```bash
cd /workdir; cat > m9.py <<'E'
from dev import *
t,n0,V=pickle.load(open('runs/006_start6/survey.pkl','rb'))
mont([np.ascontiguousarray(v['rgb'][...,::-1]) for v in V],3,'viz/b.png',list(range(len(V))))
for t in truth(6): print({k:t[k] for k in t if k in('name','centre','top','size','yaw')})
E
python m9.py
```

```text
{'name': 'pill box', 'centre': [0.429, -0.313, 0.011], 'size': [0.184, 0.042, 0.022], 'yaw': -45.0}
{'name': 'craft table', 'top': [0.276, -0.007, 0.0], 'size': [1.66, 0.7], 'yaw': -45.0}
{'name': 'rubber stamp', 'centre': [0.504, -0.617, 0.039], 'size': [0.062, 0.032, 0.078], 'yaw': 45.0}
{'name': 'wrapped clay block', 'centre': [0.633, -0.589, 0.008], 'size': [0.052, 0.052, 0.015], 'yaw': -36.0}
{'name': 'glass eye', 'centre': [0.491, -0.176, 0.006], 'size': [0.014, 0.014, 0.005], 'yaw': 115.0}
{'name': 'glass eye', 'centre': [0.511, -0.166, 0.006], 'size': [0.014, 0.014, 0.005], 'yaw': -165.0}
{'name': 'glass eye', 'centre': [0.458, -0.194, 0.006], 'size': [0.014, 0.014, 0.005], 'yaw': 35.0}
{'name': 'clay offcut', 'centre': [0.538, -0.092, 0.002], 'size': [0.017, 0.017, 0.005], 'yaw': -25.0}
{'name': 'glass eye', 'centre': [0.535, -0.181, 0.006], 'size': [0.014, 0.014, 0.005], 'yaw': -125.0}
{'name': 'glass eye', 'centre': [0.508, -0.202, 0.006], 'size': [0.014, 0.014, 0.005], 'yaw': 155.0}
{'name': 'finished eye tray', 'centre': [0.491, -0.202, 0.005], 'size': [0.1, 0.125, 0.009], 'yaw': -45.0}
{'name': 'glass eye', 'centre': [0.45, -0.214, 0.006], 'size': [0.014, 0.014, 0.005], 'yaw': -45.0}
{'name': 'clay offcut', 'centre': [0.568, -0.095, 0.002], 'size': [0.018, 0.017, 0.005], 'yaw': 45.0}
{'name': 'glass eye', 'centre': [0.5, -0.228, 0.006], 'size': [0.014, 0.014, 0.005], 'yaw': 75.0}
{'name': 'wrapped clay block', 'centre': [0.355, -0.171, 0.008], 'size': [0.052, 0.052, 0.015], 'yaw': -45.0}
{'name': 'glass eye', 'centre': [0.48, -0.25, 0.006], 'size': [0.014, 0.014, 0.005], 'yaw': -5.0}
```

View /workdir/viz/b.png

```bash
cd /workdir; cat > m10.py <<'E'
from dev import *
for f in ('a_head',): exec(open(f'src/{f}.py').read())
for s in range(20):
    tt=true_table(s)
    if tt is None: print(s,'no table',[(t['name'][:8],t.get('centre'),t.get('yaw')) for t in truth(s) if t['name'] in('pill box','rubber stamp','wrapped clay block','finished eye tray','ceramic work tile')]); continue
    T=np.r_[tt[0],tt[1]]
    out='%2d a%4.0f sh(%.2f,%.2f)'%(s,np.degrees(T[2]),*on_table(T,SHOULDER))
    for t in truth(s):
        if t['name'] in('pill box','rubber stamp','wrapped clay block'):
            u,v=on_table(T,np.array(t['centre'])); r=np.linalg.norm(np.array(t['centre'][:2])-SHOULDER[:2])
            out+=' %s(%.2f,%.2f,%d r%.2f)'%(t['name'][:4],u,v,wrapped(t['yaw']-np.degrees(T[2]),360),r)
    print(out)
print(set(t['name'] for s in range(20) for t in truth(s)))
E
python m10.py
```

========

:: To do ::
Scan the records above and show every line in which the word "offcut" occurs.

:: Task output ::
{'name': 'clay offcut', 'centre': [0.538, -0.092, 0.002], 'size': [0.017, 0.017, 0.005], 'yaw': -25.0}
{'name': 'clay offcut', 'centre': [0.568, -0.095, 0.002], 'size': [0.018, 0.017, 0.005], 'yaw': 45.0}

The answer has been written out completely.